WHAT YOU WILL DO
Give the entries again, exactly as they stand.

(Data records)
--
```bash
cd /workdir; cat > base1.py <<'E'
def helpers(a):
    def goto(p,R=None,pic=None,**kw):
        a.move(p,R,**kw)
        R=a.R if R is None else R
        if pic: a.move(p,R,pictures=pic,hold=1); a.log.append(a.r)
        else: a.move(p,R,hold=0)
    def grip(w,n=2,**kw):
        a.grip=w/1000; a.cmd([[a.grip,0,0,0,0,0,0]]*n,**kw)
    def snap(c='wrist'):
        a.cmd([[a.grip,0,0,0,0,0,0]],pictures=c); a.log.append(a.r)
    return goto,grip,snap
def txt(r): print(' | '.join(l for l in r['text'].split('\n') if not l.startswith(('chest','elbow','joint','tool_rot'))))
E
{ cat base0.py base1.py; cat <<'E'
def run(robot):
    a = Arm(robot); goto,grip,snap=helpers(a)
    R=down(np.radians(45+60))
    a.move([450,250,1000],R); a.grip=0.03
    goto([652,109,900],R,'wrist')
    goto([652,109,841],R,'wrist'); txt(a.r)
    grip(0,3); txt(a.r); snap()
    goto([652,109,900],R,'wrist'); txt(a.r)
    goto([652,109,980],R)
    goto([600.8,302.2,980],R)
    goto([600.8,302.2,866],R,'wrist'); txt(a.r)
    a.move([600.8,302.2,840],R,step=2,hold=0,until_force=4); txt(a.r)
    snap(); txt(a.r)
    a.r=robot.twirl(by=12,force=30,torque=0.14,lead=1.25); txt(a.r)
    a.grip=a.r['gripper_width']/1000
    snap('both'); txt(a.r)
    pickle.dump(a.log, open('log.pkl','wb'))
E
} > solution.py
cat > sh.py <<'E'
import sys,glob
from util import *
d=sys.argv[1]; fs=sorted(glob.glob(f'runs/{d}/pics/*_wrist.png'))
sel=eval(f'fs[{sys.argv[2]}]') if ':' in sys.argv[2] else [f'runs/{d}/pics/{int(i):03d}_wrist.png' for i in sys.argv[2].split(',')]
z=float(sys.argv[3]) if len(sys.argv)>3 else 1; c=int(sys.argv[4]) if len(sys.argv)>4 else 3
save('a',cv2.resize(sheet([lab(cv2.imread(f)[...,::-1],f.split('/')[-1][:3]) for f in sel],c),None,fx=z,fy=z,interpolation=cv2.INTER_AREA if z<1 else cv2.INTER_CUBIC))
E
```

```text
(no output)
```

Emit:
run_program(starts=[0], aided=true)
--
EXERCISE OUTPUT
```bash
cd /workdir; cat > base1.py <<'E'
def helpers(a):
    def goto(p,R=None,pic=None,**kw):
        a.move(p,R,**kw)
        R=a.R if R is None else R
        if pic: a.move(p,R,pictures=pic,hold=1); a.log.append(a.r)
        else: a.move(p,R,hold=0)
    def grip(w,n=2,**kw):
        a.grip=w/1000; a.cmd([[a.grip,0,0,0,0,0,0]]*n,**kw)
    def snap(c='wrist'):
        a.cmd([[a.grip,0,0,0,0,0,0]],pictures=c); a.log.append(a.r)
    return goto,grip,snap
def txt(r): print(' | '.join(l for l in r['text'].split('\n') if not l.startswith(('chest','elbow','joint','tool_rot'))))
E
{ cat base0.py base1.py; cat <<'E'
def run(robot):
    a = Arm(robot); goto,grip,snap=helpers(a)
    R=down(np.radians(45+60))
    a.move([450,250,1000],R); a.grip=0.03
    goto([652,109,900],R,'wrist')
    goto([652,109,841],R,'wrist'); txt(a.r)
    grip(0,3); txt(a.r); snap()
    goto([652,109,900],R,'wrist'); txt(a.r)
    goto([652,109,980],R)
    goto([600.8,302.2,980],R)
    goto([600.8,302.2,866],R,'wrist'); txt(a.r)
    a.move([600.8,302.2,840],R,step=2,hold=0,until_force=4); txt(a.r)
    snap(); txt(a.r)
    a.r=robot.twirl(by=12,force=30,torque=0.14,lead=1.25); txt(a.r)
    a.grip=a.r['gripper_width']/1000
    snap('both'); txt(a.r)
    pickle.dump(a.log, open('log.pkl','wb'))
E
} > solution.py
cat > sh.py <<'E'
import sys,glob
from util import *
d=sys.argv[1]; fs=sorted(glob.glob(f'runs/{d}/pics/*_wrist.png'))
sel=eval(f'fs[{sys.argv[2]}]') if ':' in sys.argv[2] else [f'runs/{d}/pics/{int(i):03d}_wrist.png' for i in sys.argv[2].split(',')]
z=float(sys.argv[3]) if len(sys.argv)>3 else 1; c=int(sys.argv[4]) if len(sys.argv)>4 else 3
save('a',cv2.resize(sheet([lab(cv2.imread(f)[...,::-1],f.split('/')[-1][:3]) for f in sel],c),None,fx=z,fy=z,interpolation=cv2.INTER_AREA if z<1 else cv2.INTER_CUBIC))
E
```

```text
(no output)
```

Emit:
run_program(starts=[0], aided=true)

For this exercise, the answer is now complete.